Currently used methods are the following:
interaction_sentence | sentence contains keywords which suggest an interaction |
Filtering
Sentence scores can be useful when identifying sentences for further investigation in the production of suspected interaction occurrences, and the interaction_sentence method is used specifically to filter out results from sentences which do not contain interaction keywords.
Result Scoring
Result scoring involves the assessment of concrete search results which associate bioentities with specific regions of text.
Some result methods may seem unnecessary. For example, the "not chemical name mention" method, whose nature involves identifying results which coincide with chemical/molecule name mentions, might seem better implemented as a term scoring method. However, whilst term scoring is effective when terms can be precisely matched against each other, result scoring is also effective when terms more loosely match similar regions of text. In other cases, such as with the "not uninformative keyword mention" method and the "not uninformative keyword" term scoring method, the latter may obviate the need to apply the former since the list of uninformative keywords might match the original terms exactly (and this should be the case since the list was curated).
As well as using specific scoring methods, result scores can be propagated from sentence scores; performing this transfer of scoring information effectively specialises the sentence scoring method so that the "interaction sentence" method, for example, would effectively end up scoring results as if it were a "result appears in an interaction sentence" method.
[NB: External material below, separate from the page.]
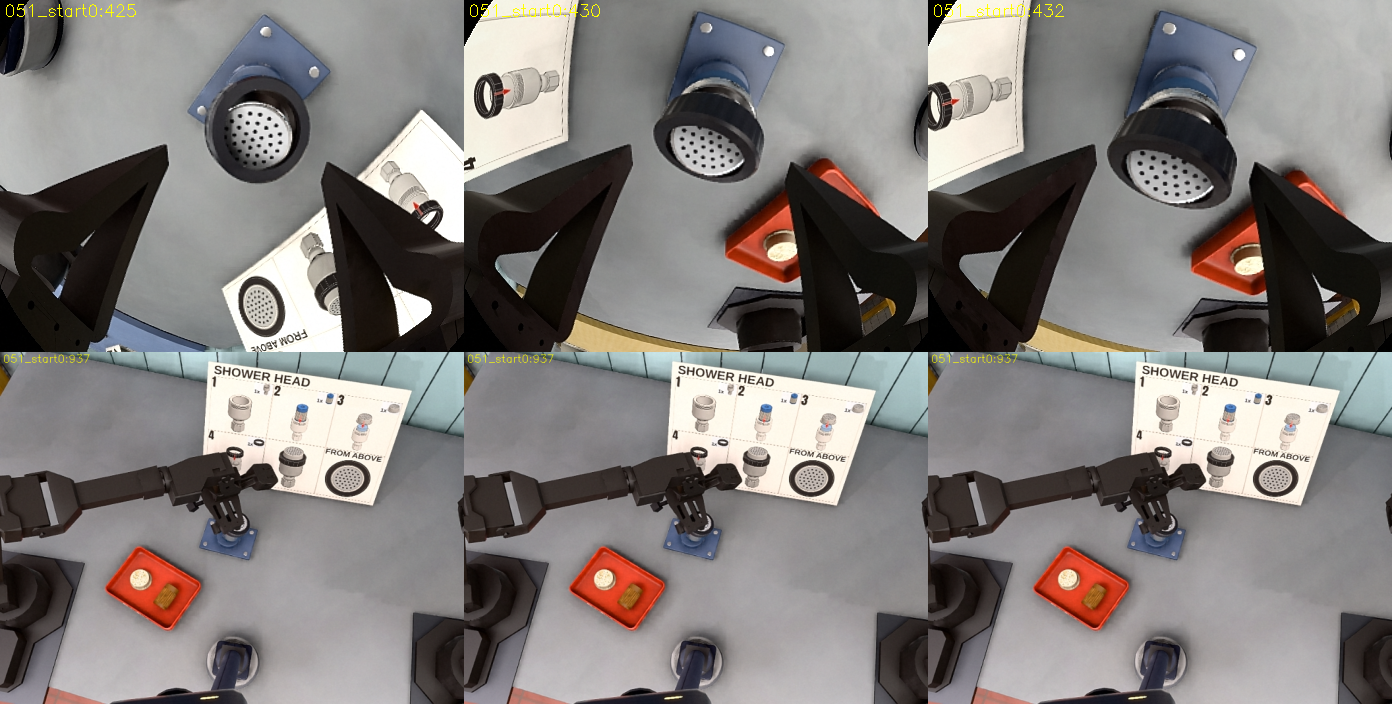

Particularly useful methods:
- not chemical name mention
- not disqualified by keyword
- not part of other mentions
- not uninformative keyword mention
Some methods rely on additional data. Partitions of the table text_result_doc_bioentity_names are required for "competing name" methods, whereas partitions of the text_result_doc_genes table are required for disambiguation methods which employ "unambiguous gene" data.
Result Scoring Techniques
The scoring of results involves inspecting the proposed bioentities and assessing their suitability in a particular document location. Such assessment methods employ the following approaches:
Effect of method | ||
Means of assessment | Confirm bioentity relevance (scoring supported bioentities positively) | Disambiguate bioentities (identifying unsupported bioentities and scoring them negatively) |
Find supporting contextual information | ||
Find more supporting contextual information for the "best" bioentities | ||
Compare bioentities in order to identify the "best" bioentities |
Methods which confirm bioentity relevance may be combined to test whether a mention satisfies the criteria from all such methods. However, where a mention need only satisfy the criteria from a single method, it is more appropriate to combine disambiguation methods, since these should only exclude mentions on a conservative basis.
Competing Names
PubMed #7479798: gene #1434 is referenced by names CSE1 and CAS, but CAS is used ambiguously. Since the other genes referenced by CAS are not supported by other names, CAS is interpreted as also being a reference to gene #1434.